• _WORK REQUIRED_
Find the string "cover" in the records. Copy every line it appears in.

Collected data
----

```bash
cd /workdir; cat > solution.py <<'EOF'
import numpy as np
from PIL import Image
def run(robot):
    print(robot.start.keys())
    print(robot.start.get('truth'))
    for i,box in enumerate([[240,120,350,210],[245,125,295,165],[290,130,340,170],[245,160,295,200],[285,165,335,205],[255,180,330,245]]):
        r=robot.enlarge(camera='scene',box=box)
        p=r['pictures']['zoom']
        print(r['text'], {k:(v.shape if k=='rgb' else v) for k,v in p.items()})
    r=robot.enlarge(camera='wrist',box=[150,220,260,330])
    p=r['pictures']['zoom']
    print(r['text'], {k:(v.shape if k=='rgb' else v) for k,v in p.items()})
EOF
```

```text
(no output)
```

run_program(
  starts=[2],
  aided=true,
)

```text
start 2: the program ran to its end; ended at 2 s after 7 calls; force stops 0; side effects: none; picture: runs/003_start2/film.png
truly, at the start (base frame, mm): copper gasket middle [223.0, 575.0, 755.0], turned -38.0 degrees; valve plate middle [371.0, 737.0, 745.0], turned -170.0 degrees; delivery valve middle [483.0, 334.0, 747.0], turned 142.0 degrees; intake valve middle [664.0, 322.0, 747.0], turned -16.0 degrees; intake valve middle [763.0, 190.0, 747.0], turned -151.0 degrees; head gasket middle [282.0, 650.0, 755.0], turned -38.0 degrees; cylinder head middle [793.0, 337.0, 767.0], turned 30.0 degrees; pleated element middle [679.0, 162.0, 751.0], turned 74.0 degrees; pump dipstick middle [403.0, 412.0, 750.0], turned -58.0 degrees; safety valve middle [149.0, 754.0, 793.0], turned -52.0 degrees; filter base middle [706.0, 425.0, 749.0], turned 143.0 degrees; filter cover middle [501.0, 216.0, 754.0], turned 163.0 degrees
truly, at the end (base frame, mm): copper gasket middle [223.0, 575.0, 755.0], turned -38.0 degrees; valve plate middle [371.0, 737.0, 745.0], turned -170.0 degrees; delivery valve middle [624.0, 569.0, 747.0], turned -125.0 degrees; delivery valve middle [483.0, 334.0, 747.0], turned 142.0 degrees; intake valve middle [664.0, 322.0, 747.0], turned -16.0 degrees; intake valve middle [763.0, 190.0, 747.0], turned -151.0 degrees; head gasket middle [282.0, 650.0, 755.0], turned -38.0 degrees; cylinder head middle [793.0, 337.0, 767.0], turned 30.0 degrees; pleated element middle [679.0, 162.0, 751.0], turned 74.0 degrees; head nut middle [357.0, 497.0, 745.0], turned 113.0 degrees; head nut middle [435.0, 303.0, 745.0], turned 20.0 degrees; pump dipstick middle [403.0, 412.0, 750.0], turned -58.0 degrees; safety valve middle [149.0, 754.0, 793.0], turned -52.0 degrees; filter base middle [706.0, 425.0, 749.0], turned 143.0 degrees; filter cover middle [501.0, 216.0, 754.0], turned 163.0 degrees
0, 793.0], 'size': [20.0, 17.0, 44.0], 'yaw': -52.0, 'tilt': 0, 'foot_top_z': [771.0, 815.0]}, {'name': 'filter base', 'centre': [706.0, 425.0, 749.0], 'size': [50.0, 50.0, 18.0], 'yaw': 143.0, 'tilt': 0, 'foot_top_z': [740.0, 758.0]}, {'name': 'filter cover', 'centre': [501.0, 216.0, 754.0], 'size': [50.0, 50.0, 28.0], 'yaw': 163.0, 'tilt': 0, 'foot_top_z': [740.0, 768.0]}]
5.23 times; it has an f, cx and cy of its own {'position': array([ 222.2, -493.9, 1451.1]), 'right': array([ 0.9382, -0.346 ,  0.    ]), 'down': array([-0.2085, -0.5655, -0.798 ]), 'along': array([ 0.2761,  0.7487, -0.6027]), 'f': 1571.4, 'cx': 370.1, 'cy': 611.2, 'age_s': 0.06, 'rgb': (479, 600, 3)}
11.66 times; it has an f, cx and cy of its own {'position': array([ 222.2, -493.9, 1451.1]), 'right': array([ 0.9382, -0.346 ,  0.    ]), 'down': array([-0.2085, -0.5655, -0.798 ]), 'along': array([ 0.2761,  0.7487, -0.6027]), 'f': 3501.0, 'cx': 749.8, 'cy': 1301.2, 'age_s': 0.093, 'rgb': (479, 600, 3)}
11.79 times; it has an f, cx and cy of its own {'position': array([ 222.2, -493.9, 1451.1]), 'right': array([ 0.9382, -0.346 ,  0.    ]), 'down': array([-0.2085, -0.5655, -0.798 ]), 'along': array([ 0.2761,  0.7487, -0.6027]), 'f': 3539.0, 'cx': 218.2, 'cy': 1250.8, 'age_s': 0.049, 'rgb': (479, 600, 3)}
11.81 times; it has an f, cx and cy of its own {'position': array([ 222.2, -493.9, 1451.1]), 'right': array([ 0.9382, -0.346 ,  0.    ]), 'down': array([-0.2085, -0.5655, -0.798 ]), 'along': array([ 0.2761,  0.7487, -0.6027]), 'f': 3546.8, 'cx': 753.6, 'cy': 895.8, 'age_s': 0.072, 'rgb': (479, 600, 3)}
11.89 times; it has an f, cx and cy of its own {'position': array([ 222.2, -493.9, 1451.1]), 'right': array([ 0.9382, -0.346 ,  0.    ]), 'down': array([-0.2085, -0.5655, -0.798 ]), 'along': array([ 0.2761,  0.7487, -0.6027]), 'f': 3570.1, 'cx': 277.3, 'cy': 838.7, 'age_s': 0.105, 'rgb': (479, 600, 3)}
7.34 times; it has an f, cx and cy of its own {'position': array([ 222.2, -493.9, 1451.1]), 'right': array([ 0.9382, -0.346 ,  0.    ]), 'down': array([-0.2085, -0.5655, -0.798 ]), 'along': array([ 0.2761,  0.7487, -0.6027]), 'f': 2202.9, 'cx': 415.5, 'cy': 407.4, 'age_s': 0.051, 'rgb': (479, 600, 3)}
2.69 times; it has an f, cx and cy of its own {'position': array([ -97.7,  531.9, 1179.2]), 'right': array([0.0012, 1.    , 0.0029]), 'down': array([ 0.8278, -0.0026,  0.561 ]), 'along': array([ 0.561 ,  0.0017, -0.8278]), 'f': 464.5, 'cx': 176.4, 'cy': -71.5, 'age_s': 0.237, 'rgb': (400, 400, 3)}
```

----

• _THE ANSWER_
truly, at the start (base frame, mm): copper gasket middle [223.0, 575.0, 755.0], turned -38.0 degrees; valve plate middle [371.0, 737.0, 745.0], turned -170.0 degrees; delivery valve middle [483.0, 334.0, 747.0], turned 142.0 degrees; intake valve middle [664.0, 322.0, 747.0], turned -16.0 degrees; intake valve middle [763.0, 190.0, 747.0], turned -151.0 degrees; head gasket middle [282.0, 650.0, 755.0], turned -38.0 degrees; cylinder head middle [793.0, 337.0, 767.0], turned 30.0 degrees; pleated element middle [679.0, 162.0, 751.0], turned 74.0 degrees; pump dipstick middle [403.0, 412.0, 750.0], turned -58.0 degrees; safety valve middle [149.0, 754.0, 793.0], turned -52.0 degrees; filter base middle [706.0, 425.0, 749.0], turned 143.0 degrees; filter cover middle [501.0, 216.0, 754.0], turned 163.0 degrees
truly, at the end (base frame, mm): copper gasket middle [223.0, 575.0, 755.0], turned -38.0 degrees; valve plate middle [371.0, 737.0, 745.0], turned -170.0 degrees; delivery valve middle [624.0, 569.0, 747.0], turned -125.0 degrees; delivery valve middle [483.0, 334.0, 747.0], turned 142.0 degrees; intake valve middle [664.0, 322.0, 747.0], turned -16.0 degrees; intake valve middle [763.0, 190.0, 747.0], turned -151.0 degrees; head gasket middle [282.0, 650.0, 755.0], turned -38.0 degrees; cylinder head middle [793.0, 337.0, 767.0], turned 30.0 degrees; pleated element middle [679.0, 162.0, 751.0], turned 74.0 degrees; head nut middle [357.0, 497.0, 745.0], turned 113.0 degrees; head nut middle [435.0, 303.0, 745.0], turned 20.0 degrees; pump dipstick middle [403.0, 412.0, 750.0], turned -58.0 degrees; safety valve middle [149.0, 754.0, 793.0], turned -52.0 degrees; filter base middle [706.0, 425.0, 749.0], turned 143.0 degrees; filter cover middle [501.0, 216.0, 754.0], turned 163.0 degrees
0, 793.0], 'size': [20.0, 17.0, 44.0], 'yaw': -52.0, 'tilt': 0, 'foot_top_z': [771.0, 815.0]}, {'name': 'filter base', 'centre': [706.0, 425.0, 749.0], 'size': [50.0, 50.0, 18.0], 'yaw': 143.0, 'tilt': 0, 'foot_top_z': [740.0, 758.0]}, {'name': 'filter cover', 'centre': [501.0, 216.0, 754.0], 'size': [50.0, 50.0, 28.0], 'yaw': 163.0, 'tilt': 0, 'foot_top_z': [740.0, 768.0]}]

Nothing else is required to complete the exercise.